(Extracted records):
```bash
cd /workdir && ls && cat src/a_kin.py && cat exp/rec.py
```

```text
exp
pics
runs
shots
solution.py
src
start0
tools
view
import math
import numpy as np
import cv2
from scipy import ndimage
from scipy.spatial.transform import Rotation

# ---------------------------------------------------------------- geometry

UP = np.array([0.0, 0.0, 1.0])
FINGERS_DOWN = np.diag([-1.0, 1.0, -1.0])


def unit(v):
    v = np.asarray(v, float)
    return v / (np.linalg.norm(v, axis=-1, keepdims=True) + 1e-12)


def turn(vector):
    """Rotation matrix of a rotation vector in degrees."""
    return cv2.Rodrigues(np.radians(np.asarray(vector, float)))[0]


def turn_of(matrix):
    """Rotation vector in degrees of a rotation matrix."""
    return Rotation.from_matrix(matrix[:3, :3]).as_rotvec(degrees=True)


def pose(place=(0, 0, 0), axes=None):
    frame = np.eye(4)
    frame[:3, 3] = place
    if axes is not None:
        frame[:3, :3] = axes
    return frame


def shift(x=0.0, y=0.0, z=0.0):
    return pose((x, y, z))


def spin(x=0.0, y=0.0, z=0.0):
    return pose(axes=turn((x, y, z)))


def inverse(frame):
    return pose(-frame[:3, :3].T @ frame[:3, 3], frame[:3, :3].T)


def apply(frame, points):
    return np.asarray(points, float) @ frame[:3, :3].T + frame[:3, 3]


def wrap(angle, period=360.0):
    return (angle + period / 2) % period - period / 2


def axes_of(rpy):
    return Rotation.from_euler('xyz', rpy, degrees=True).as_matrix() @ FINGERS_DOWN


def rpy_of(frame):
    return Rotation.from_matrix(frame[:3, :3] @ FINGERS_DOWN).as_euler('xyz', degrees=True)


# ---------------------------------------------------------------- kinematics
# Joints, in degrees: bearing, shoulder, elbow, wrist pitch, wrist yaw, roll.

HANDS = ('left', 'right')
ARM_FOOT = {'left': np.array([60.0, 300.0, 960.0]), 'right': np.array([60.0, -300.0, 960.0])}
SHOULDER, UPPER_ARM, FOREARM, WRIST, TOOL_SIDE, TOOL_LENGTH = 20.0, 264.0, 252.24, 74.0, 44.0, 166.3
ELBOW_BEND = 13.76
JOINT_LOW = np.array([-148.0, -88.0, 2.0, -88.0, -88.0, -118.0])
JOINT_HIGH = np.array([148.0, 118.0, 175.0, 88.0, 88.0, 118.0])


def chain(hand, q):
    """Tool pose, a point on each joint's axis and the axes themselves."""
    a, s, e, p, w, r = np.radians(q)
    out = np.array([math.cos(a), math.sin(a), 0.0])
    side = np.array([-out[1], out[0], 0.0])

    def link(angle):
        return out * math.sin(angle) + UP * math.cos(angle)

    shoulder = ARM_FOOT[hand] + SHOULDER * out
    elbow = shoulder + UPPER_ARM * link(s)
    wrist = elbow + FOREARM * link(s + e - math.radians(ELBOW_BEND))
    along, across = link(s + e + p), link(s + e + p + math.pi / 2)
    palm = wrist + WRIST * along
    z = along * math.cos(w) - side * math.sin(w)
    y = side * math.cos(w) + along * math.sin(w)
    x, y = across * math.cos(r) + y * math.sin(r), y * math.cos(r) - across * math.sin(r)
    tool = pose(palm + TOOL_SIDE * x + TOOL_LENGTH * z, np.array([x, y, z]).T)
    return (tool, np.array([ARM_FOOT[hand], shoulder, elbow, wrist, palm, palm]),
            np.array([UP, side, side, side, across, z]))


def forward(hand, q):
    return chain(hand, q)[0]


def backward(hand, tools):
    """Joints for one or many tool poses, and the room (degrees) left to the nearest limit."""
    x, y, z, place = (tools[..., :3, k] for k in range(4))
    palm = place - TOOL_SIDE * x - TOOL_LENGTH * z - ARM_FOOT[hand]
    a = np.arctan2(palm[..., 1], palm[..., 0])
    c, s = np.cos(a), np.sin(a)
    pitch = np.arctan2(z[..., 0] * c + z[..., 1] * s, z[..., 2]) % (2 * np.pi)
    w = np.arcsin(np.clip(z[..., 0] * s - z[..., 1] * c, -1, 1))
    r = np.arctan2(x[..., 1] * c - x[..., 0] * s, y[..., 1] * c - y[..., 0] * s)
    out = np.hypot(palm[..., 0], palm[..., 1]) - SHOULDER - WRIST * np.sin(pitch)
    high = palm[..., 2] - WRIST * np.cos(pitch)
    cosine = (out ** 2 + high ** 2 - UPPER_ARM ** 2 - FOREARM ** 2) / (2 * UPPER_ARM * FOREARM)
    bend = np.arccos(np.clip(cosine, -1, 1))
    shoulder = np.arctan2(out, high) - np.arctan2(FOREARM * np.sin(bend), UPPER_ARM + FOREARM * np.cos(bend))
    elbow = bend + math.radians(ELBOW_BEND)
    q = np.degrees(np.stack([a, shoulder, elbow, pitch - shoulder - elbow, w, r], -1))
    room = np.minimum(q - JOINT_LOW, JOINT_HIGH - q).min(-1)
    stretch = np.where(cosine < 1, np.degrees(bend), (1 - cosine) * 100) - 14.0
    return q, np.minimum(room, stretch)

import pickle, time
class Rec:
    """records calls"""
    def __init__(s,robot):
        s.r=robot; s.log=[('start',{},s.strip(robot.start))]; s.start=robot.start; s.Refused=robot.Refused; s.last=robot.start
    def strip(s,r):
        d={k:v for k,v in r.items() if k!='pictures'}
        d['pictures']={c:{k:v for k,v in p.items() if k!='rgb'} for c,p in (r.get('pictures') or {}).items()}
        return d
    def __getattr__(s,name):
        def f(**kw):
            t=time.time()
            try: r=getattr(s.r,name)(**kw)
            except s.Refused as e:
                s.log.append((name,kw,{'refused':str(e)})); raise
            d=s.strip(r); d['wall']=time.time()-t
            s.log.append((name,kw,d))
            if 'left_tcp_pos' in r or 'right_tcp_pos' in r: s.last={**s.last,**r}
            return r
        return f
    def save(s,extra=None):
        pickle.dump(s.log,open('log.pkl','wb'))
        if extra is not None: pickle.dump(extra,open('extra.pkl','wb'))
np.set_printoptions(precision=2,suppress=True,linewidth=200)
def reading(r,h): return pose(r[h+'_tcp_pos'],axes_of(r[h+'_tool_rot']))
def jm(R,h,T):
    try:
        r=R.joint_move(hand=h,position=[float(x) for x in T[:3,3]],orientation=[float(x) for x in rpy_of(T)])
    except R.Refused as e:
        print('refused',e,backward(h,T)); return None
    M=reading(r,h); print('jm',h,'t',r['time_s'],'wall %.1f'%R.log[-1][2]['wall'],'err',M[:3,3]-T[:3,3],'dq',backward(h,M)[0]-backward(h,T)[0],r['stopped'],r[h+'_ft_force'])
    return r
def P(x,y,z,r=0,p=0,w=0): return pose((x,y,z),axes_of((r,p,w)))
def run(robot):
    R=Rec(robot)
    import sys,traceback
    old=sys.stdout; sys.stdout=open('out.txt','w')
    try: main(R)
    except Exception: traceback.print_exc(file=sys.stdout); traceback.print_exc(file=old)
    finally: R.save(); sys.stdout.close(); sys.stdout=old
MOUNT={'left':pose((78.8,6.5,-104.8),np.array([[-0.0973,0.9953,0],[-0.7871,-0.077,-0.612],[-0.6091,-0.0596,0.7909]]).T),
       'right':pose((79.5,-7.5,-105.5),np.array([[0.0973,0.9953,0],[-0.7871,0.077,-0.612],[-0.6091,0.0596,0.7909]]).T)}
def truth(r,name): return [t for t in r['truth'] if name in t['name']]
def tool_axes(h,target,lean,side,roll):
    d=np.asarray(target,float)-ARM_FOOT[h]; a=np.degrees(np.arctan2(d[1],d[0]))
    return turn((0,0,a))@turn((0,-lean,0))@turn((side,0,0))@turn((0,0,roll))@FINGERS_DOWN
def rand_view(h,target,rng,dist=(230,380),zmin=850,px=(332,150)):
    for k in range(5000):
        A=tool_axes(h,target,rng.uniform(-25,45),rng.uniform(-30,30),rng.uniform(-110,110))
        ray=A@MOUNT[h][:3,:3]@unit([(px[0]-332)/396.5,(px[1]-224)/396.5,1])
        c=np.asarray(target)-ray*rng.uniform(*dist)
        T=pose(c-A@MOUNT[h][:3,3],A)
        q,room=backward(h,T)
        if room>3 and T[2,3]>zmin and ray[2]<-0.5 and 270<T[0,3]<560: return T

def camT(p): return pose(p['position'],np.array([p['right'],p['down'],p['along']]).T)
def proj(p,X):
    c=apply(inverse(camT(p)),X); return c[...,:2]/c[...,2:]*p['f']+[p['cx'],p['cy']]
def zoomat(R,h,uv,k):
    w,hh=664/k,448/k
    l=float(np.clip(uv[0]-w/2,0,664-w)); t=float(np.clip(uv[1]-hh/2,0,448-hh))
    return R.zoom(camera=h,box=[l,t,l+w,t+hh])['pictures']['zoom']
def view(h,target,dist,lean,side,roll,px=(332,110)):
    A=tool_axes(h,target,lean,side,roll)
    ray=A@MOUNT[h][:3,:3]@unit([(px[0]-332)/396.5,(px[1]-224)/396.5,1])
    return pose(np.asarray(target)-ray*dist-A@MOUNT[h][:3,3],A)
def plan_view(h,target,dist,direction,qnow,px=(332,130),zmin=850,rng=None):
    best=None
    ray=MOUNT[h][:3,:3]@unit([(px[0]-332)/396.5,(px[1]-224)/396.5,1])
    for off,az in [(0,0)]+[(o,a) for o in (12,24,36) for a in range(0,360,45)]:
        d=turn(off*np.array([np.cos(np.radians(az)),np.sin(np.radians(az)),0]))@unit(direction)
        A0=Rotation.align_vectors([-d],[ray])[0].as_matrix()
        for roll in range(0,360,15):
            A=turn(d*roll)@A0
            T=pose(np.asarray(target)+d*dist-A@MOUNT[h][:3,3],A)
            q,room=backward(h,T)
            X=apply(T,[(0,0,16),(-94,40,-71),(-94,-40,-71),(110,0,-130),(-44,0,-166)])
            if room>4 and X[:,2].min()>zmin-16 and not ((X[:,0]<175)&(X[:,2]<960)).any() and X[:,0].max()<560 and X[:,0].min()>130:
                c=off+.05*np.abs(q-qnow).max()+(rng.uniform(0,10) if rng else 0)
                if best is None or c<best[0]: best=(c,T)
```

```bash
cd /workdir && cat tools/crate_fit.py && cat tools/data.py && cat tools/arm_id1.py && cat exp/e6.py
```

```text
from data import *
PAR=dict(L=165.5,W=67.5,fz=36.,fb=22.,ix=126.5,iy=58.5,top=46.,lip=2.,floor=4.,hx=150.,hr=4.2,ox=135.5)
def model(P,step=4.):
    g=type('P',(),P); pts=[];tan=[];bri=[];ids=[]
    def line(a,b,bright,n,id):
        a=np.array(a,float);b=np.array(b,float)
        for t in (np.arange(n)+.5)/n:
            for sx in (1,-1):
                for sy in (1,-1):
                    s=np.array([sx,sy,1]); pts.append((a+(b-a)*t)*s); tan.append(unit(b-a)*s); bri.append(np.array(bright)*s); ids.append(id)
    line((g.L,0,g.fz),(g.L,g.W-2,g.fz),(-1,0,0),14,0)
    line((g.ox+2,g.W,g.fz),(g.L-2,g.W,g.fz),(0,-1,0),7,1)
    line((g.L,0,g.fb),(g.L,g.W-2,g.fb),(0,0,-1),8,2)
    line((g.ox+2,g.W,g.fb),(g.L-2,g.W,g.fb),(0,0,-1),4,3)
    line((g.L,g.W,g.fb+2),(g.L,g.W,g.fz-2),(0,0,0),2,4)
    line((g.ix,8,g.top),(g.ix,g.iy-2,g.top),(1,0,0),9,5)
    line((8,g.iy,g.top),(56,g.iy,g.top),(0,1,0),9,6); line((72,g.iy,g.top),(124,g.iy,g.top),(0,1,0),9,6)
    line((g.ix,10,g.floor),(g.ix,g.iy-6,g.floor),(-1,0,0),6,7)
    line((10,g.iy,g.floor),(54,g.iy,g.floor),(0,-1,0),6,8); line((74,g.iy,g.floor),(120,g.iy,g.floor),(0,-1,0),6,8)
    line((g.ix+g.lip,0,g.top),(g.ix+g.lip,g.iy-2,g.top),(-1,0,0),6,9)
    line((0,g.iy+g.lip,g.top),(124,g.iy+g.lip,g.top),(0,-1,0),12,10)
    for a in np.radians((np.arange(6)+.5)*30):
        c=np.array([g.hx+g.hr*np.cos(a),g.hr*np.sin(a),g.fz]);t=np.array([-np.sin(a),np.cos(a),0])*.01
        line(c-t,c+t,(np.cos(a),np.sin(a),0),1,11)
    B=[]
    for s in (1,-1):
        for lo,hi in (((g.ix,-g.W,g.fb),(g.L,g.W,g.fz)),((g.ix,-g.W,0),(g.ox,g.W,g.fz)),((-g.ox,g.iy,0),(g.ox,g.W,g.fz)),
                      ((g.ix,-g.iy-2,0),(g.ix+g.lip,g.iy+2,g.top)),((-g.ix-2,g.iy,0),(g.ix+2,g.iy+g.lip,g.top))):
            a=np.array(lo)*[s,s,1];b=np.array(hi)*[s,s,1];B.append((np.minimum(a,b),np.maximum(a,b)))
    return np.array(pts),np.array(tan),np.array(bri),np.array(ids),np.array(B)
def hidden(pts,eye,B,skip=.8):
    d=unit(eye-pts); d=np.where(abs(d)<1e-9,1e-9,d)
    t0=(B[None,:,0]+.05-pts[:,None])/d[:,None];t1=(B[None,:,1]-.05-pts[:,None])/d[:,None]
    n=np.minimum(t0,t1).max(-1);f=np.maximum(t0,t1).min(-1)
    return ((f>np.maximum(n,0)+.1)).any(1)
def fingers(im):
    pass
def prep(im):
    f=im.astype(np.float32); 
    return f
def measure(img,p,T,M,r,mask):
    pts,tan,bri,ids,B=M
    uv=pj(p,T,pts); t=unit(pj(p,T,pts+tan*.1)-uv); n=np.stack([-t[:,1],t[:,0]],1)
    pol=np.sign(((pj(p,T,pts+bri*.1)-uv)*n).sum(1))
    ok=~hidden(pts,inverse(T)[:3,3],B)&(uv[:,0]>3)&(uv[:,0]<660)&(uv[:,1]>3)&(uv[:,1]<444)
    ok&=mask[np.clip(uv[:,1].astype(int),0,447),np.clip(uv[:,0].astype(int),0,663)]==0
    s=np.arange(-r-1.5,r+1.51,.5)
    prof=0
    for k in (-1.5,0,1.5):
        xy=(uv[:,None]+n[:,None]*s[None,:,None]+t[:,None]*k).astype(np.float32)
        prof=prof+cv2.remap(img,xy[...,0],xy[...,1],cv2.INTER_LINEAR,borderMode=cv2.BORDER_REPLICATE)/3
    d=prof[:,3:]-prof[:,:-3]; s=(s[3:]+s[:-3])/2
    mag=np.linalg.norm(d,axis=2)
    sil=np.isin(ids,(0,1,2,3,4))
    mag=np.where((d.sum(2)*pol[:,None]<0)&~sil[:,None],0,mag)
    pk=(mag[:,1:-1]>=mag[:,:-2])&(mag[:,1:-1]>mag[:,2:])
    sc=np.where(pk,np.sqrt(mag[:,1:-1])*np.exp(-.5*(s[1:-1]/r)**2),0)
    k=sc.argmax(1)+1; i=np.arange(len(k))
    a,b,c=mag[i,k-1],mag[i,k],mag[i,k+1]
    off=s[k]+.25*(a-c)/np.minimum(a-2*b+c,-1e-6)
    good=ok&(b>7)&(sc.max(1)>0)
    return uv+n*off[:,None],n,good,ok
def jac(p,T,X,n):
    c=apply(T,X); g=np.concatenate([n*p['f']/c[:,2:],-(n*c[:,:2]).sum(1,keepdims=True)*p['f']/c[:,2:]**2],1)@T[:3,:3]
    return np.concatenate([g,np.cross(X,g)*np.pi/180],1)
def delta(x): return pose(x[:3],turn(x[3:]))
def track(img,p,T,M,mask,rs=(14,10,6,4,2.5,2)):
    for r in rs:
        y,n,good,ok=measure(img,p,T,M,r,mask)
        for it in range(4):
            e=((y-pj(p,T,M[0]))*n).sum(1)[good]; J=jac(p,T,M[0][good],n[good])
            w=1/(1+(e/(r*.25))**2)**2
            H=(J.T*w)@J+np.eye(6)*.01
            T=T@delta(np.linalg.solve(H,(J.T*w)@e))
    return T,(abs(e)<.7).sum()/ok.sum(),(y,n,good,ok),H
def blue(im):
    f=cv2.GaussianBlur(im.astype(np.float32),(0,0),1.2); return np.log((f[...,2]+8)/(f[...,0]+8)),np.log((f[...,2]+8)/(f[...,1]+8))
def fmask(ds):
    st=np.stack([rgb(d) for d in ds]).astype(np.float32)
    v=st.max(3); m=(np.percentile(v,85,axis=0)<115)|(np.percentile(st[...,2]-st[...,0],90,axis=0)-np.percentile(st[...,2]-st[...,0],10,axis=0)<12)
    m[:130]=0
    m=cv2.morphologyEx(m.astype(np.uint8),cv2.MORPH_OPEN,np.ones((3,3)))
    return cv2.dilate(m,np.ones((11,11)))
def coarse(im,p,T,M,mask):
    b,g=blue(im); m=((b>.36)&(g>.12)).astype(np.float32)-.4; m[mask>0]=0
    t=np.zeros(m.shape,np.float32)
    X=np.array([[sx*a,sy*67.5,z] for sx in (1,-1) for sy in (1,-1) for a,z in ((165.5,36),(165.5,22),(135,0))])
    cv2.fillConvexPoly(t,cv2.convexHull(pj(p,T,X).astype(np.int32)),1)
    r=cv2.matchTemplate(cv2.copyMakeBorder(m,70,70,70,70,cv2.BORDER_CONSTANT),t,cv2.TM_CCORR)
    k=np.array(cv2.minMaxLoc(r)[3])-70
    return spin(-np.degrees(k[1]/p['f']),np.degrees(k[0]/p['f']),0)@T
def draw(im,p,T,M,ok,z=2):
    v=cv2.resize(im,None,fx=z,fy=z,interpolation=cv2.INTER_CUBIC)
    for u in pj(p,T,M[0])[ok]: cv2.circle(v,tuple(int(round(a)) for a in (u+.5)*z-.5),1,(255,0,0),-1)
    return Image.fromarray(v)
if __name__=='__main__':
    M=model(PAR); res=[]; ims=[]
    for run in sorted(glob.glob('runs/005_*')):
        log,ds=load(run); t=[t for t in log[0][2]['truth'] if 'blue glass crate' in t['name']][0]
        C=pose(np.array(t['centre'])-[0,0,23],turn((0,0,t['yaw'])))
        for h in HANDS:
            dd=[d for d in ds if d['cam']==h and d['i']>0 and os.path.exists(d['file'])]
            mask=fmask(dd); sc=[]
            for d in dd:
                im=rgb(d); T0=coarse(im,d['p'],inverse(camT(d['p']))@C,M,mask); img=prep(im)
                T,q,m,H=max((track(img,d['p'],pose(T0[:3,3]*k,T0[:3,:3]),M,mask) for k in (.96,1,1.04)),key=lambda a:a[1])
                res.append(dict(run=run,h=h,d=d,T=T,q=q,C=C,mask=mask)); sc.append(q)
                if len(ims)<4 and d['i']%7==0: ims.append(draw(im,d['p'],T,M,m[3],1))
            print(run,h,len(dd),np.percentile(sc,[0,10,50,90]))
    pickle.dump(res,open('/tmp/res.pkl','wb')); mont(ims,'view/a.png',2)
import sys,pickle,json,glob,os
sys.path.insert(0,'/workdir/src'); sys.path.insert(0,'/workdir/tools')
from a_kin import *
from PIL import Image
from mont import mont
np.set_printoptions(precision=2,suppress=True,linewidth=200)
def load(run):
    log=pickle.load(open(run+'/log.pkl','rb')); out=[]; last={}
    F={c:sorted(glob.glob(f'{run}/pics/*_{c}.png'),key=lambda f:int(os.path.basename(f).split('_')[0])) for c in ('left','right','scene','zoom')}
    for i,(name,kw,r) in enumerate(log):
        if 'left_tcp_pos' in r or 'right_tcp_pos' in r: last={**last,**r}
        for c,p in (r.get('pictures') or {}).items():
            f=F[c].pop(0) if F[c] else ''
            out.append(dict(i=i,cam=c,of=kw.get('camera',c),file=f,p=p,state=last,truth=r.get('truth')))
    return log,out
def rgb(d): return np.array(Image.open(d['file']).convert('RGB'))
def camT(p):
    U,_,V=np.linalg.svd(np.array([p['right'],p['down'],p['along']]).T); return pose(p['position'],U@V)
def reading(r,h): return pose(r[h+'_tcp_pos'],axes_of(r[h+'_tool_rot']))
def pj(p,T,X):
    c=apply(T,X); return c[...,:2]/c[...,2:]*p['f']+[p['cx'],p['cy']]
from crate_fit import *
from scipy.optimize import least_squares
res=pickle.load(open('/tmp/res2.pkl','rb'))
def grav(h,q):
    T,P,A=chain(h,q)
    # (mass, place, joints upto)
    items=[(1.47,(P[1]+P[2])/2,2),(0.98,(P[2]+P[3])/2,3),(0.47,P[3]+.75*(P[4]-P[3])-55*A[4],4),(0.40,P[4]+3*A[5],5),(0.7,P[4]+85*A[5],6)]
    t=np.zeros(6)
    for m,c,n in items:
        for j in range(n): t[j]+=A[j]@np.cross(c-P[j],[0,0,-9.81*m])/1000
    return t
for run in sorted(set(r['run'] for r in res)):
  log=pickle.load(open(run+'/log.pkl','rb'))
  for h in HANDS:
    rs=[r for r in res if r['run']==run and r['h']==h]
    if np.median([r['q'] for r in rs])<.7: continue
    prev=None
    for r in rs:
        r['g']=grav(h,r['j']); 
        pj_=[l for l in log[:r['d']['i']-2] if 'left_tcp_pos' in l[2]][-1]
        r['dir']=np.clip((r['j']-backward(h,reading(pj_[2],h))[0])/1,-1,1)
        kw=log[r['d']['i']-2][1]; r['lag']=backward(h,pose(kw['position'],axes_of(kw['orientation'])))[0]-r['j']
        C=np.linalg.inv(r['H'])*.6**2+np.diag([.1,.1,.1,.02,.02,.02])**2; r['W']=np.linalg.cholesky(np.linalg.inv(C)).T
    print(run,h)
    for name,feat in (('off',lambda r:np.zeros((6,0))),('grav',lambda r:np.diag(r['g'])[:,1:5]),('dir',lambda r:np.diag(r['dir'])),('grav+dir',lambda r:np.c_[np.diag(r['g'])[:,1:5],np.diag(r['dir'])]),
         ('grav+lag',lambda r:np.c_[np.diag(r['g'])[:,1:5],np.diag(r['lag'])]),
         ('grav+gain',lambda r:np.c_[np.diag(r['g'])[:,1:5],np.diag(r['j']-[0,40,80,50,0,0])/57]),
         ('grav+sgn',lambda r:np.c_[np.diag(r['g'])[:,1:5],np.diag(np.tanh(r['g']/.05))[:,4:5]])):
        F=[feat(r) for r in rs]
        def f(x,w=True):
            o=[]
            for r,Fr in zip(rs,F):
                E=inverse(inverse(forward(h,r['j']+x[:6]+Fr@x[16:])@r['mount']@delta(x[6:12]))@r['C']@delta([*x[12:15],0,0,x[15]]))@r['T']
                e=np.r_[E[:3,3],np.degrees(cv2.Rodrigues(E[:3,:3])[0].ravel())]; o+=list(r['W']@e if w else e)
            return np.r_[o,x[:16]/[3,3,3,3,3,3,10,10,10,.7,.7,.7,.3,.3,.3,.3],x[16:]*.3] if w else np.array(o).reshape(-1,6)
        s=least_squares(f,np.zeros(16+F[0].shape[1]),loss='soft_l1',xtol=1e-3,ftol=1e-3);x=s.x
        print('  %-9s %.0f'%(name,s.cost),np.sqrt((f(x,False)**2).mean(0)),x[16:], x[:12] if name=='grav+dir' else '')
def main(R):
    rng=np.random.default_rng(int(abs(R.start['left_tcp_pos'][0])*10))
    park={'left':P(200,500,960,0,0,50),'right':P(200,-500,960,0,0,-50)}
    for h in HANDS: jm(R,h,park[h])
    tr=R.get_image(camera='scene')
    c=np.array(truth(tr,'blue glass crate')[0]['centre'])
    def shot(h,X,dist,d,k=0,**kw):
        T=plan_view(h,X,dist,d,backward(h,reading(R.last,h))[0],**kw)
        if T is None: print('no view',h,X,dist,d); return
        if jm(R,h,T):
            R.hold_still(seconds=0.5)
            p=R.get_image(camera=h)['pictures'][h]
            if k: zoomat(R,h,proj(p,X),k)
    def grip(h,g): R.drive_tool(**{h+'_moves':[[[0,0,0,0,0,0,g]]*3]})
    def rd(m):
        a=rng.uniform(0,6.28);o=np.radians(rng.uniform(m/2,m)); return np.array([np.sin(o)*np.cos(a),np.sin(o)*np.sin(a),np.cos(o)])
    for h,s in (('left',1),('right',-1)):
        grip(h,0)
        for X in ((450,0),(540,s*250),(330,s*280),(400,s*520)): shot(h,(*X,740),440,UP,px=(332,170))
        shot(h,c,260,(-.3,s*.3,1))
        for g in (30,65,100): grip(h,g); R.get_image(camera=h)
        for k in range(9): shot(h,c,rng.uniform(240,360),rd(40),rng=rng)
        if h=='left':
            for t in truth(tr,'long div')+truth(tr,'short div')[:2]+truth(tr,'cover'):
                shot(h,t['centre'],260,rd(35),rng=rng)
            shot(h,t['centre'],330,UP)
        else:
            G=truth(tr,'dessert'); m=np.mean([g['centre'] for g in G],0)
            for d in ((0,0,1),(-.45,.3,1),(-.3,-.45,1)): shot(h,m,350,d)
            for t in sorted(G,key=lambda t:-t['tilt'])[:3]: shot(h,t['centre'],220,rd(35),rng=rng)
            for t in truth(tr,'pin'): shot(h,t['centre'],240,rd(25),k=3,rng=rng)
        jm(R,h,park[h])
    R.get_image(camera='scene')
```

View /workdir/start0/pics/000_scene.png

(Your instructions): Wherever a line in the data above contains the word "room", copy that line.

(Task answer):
    """Joints for one or many tool poses, and the room (degrees) left to the nearest limit."""
    room = np.minimum(q - JOINT_LOW, JOINT_HIGH - q).min(-1)
    return q, np.minimum(room, stretch)
        q,room=backward(h,T)
        if room>3 and T[2,3]>zmin and ray[2]<-0.5 and 270<T[0,3]<560: return T
            q,room=backward(h,T)
            if room>4 and X[:,2].min()>zmin-16 and not ((X[:,0]<175)&(X[:,2]<960)).any() and X[:,0].max()<560 and X[:,0].min()>130:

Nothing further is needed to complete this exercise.